Guest-Starring: Jacqueline Pearce (Servalan), Brian Croucher (Travis), John Abineri (Ushton), Judy Buxton (Inga) Kevin Stoney (Joban), Andrew Robertson (Space Commander), Judith Porter (Mutoid) and James Coyle (Molok).

Crew: Peter Brayham (Stunt Co-Ordinator), Geoffrey Manton (Production Assistant), Sheelagh Rees (Production Unit Manager), Mat Irvine/Peter Pegrum/Andrew Lazell (Visual Effects Designers), Max Samett (Film Cameraman), John Gatland (Film Recordist), Sheila S. Tomlinson (Film Editor), Brian Clemett (Studio Lighting), Malcolm Johnson (Studio Sound), Elizabeth Parker (Special Sound), A.J. Mitchell (Electronic Effects), Barbara Kidd (Costume Designer), Anne Ailes (Make-Up Artist), Dudley Simpson (Music), Terry Nation (Series Deviser), Chris Boucher (Script Editor), Gerry Scott/Stephen Brownsey (Designers) and David Maloney (Producer).

Trivia: This is one of two stories to feature a character called Molok. Ben Steed’s eponymous season three story had a character with the same name, albeit spelt slightly differently: Moloch.

Story: After narrowly escaping an attack squad of twenty Federation pursuit ships, Blake receives a message from Travis. He tells Blake that he too is now on the run from the Federation, and that they should pool their resources. If Blake doesn’t meet him to talk then he will kill Blake’s cousin, Inga, a girl whom Blake confesses “meant a lot to me once.” Blake arrives at the destination point of the planet Xbar, on the fourth sector, co-ordinates BW130. He claims to remember the place from when he was a boy, and that it is an ex-penal colony. There Blake meets his father’s brother, Ushton, who is secretly working for Travis in order to save his daughter’s life. Ushton captures Avon and Vila, who teleport down after Blake, and all three are then incarcerated by Travis. However, Ushton turns against Travis and frees Blake and his crew. Avon then reveals that he had sent a message to Servalan, informing her of Travis’s location, and they teleport back aboard the Liberator before she arrives. Ushton and Inga claim they will make something from the planet, and stay behind, while Servalan arrives in command ship C26. She tells Travis that officially they are still enemies, but if he leads her to Blake then she’ll have him “officially listed as dead - there’s no one as free as a dead man.”

The Federation: Travis has four Crimos with him, who are described as criminal psychopaths. One of them says of himself “I have a high intelligence quotient, but I enjoy inflicting pain.”
The Federation also appear to have developed their own version of the detection screen. Avon claims disappointment as he wished to sell them the idea, though he’s possibly joking.


Viewpoint:
“What have I done to deserve this?”
“How long a list would you like?”


Some extremely impressive (relatively speaking, obviously) model effects mark out the opening of this episode. You might see the odd string or wire wobble, and Jenna’s console again displays shaky tendencies (cf. Space Fall), but for Blake’s 7 this is a high calibre opening.

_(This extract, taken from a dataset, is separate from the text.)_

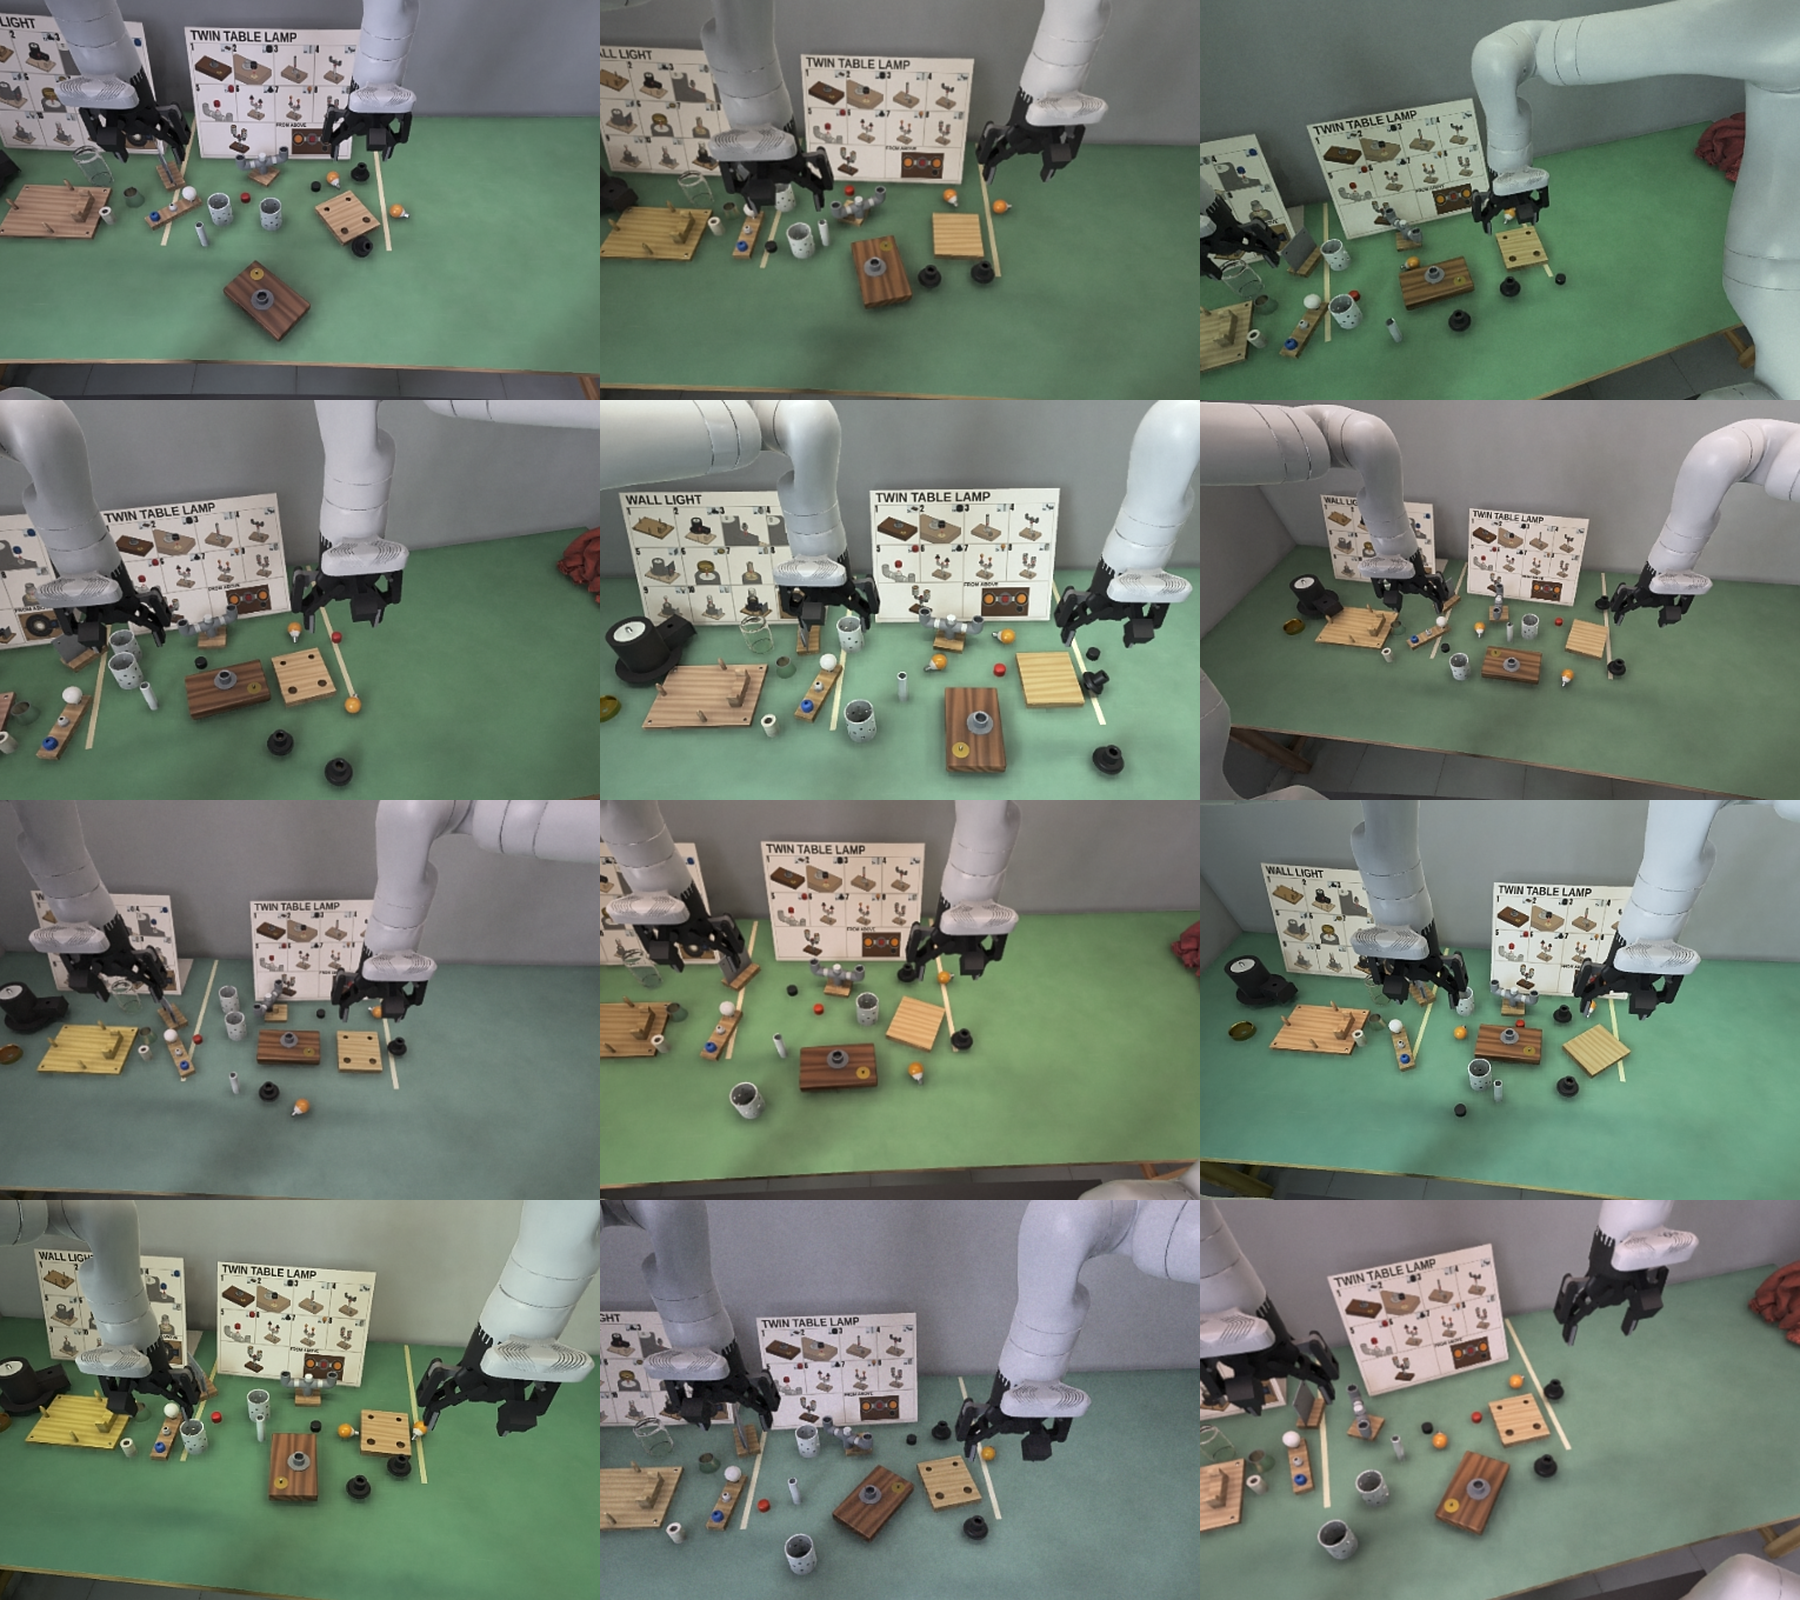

Sadly, that’s all this episode has got. Other than the explosions and embarrassing slowfighting, Allan Prior’s story holds little in the way of plot. There are some unintentionally amusing bits, such as the dummy that falls, Benny Hill-style, off a cliff, or Sally Knyvette chewing most of her lines. And the understated love interest between her and Blake is interesting. Yet for a story where Travis is on the run from the Federation, a fellow outlaw, then this should have been so much better. Brian Croucher gives his weakest take on the character (apart from Voice From The Past, obviously) in a script that affords him little else other than shouting. Mind you, no one could say “Crimos” and sound credible. It’s as if the production team thought they’d got away with “Mutoids” and thought they’d see how far they could push it. Painfully thin on plot, I’d have to put the few decent lines down to Chris Boucher’s script editing, while the superlative Kevin Stoney is wasted in a minor cameo role.

There are some plot elements that don’t bear thinking about: why does Travis ask Blake’s uncle which of the Liberator crew is the weakest? He’s been following them for months, surely he’d have psychological profiles on them all? And even if he didn’t, why ask an old man who’d only known them for - at most - a couple of hours? And what happened to the Mutoid crew he was supposed to have at the end of Trial? Where did he get the Crimos? Okay, that one can be dealt with by using a little imagination, but surely it’s the programme’s responsibility to tell us these things? And the episode is the second to propagate the common myth that man would explode in space. (cf. Cygnus Alpha) Also a bit unappetising is Blake’s relationship with Inga. Okay, so cousins are allowed to marry, but it’s a bit dodgy, innit? What really unsettles is the age thing. Ushton remarks on how much Blake’s grown, so we can presume he was below eighteen when they last met. He’s thirty-four now (see Weapon) so he’s been gone at least sixteen years. And how old is Inga? Twenty-five? Quite apart from the age difference, how old was she when Blake knew her? And then he gives her a full smacker on the lips as they part… God, man, that’s her DAD standing next to you! Ain’t you got no shame??

Ultimately this one ties events up too conveniently, Travis and Servalan are playing the old pals act again, and how many times have we seen stories where the crew get captured on a planet, leaving just two members (usually the women) onboard with no idea what’s happened to them? In TV terms it was only four weeks previously, with another weak season two episode, Horizon. Allan Prior turned in another three Blake’s 7 scripts after this, but you ultimately have to ask yourself… were any of them any good?